Volatilité et chocs : des vulnérabilités ponctuelles
L'analyse de la volatilité des flux révèle des risques de dépendance ciblée. Le Mexique (CV = 0,82 pour les importations) et la Corée du Sud (CV = 0,76) sont des sources d'approvisionnement volatiles, signe de flux irréguliers liés à des décisions de production mobiles.
Les principaux événements de choc détectés sont :
| Événement | Type | Flux | Année | Amplitude | Part de valeur |
|---|---|---|---|---|---|
| Chine | Prix | Exportations UE | 2017 | +54,7 % | 9,7 % |
| Royaume-Uni | Prix | Importations UE | 2021 | +67,3 % | 9,1 % |
| Tunisie | Prix | Exportations UE | 2022 | +25,7 % | 1,0 % |
Le choc de prix à l'exportation vers la Chine en 2017 (+54,7 %) et le choc de prix à l'importation depuis le Royaume-Uni en 2021 (+67,3 %) témoignent de la sensibilité des flux à des événements conjoncturels (ajustements de politique commerciale, perturbations logistiques post-Covid, Brexit).
Conclusion
Sur la période 2015–2025, le marché européen des démarreurs (CN 851140) a connu une triple transformation :
-
Une hausse de valeur sans hausse de volume, tirée principalement par l'inflation des prix unitaires (+37 % à l'export, +19 % à l'import), reflétant à la fois la montée en gamme technologique et la pression sur les coûts.
-
Une recomposition géographique profonde, avec la Chine devenue premier fournisseur devant le Japon, la Corée du Sud et l'Inde en forte progression côté importations, les États-Unis absorbant désormais le premier flux d'exportations européennes, et l'effondrement des échanges avec la Russie après 2022.
-
Un affaiblissement de l'autonomie productive européenne : la production intérieure a reculé de plus de 40 % en volume, la dépendance nette aux importations est passée de zéro à 21 %, et l'intensité commerciale a doublé.

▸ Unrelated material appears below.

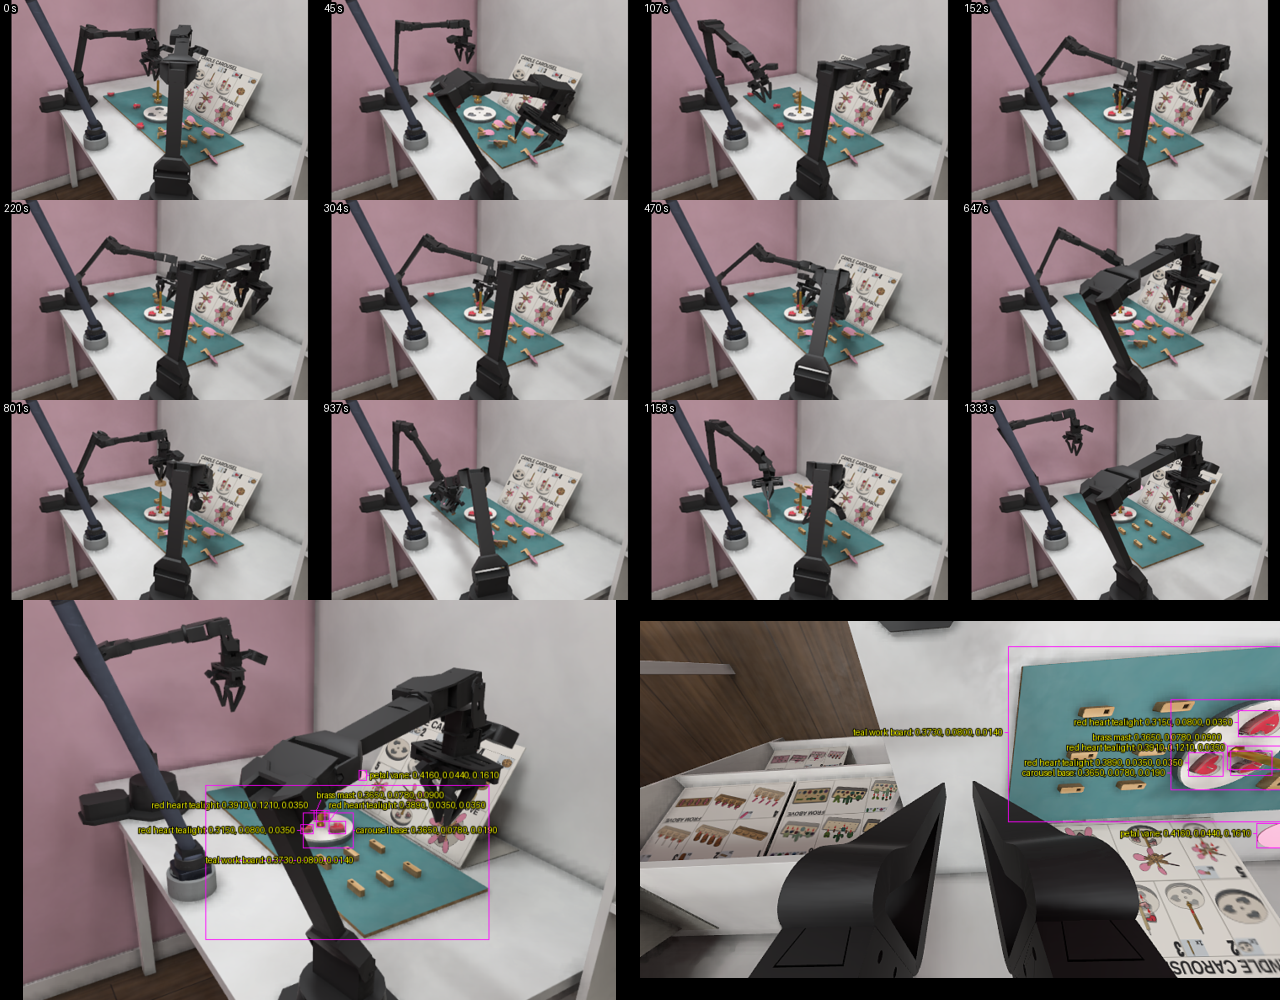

Ces dynamiques s'inscrivent dans le contexte plus large de la transition énergétique du secteur automobile — les véhicules 100 % électriques ne nécessitant pas de démarreurs conventionnels — ce qui laisse entrevoir une contraction structurelle du marché à moyen terme. Les démarreurs destinés aux systèmes micro-hybrides (48V) et aux véhicules hybrides pourraient toutefois prolonger la demande, avec une valeur unitaire plus élevée mais des volumes appelés à se réduire. L'UE se trouve ainsi dans une position paradoxale : elle reste un acteur majeur de l'exportation de démarreurs de haute valeur ajoutée, mais sa propre production décline et sa dépendance vis-à-vis de fournisseurs asiatiques s'accroît.